Sweden’s inheritance tax abolition reveals structural bias: family firms thrive while wealth concentration accelerates, study finds
Original framing: “Scrapped inheritance tax linked to stronger growth in private firms with heirs, shows study in Sweden” — Phys.org
The study omits the role of historical land enclosure and feudal inheritance practices in shaping modern wealth concentration, as well as the disproportionate impact on women and racialized minorities who are less likely to inherit family firms. It ignores indigenous perspectives on collective wealth stewardship, such as the Māori concept of *kaitiakitanga* (guardianship), which challenges the privatization of intergenerational assets. Additionally, it fails to contextualize Sweden’s policy within the EU’s broader austerity agenda, which has eroded social safety nets while enriching dynastic elites.

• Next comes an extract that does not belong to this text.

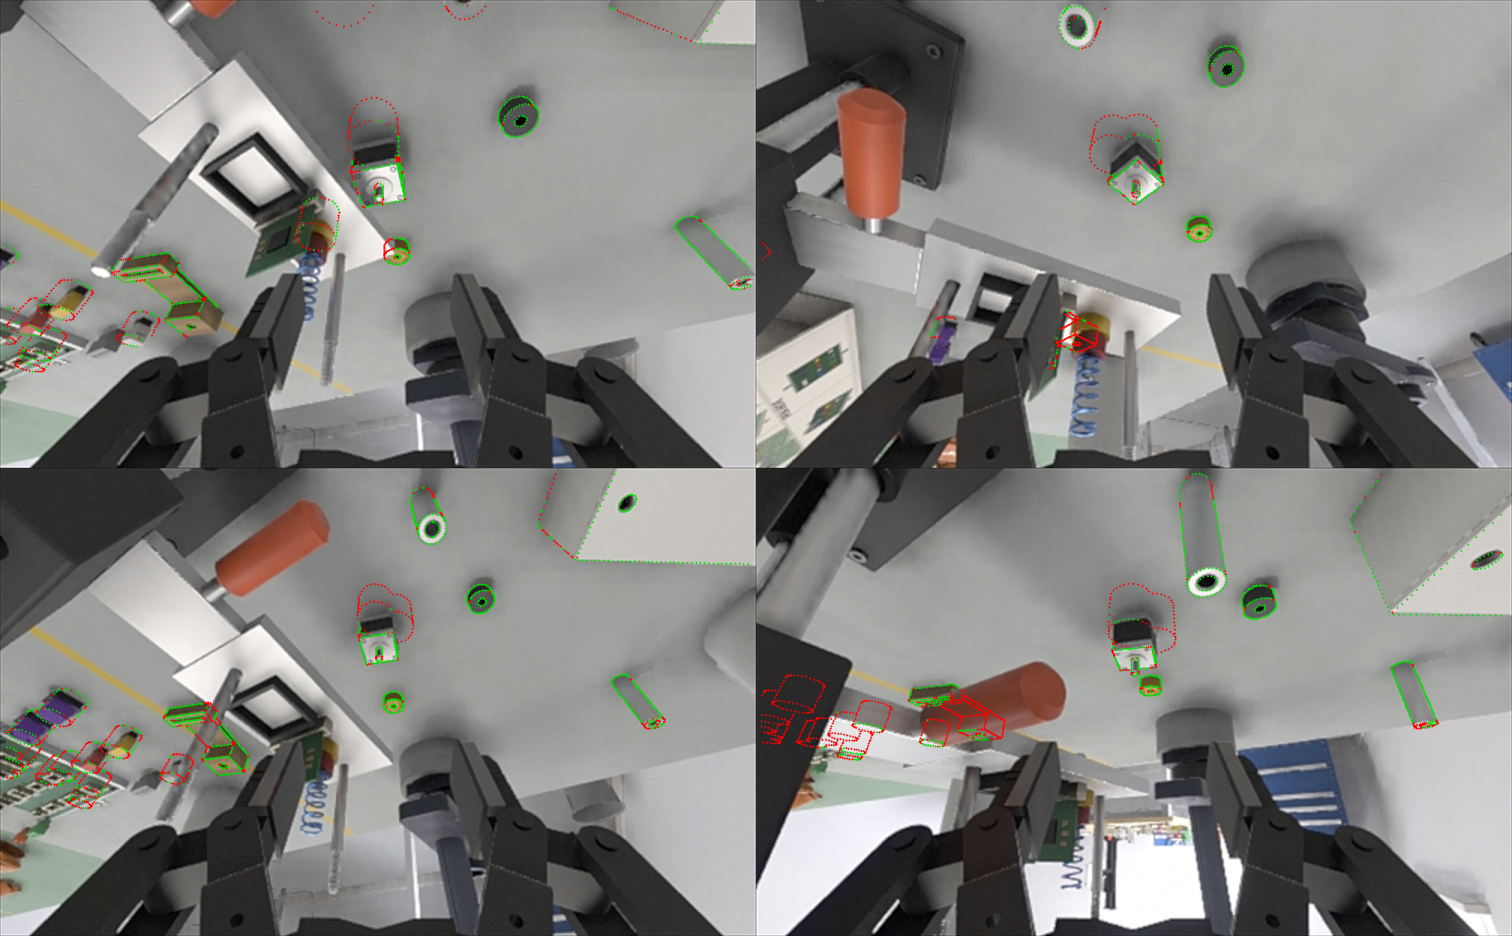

Low structural omission detected in mainstream coverage.
The narrative is produced by the Stockholm School of Economics, a bastion of neoliberal economic orthodoxy, for policymakers and business elites invested in deregulation. The framing serves to legitimize tax cuts for the wealthy by centering corporate growth metrics while obscuring the regressive redistribution of wealth. It reflects a broader trend where economic research is weaponized to justify policies benefiting capital over labor, particularly in contexts where inherited wealth concentrates power.
If Sweden’s policy trend continues, we may see a bifurcation where a small class of dynastic firms dominates the economy, while public services erode due to reduced tax revenue. Scenario modelling suggests that without compensatory wealth taxes, intergenerational mobility will decline, leading to a more rigid class structure by 2050. Alternative models, such as Norway’s wealth tax or Singapore’s progressive estate duties, could mitigate these risks while still supporting family firms. The study’s narrow focus on growth obscures these long-term trade-offs.
Sweden’s 2005 inheritance tax repeal exemplifies how neoliberal economic policies, when framed as neutral growth strategies, deepen structural inequality by privileging dynastic capitalism over collective welfare.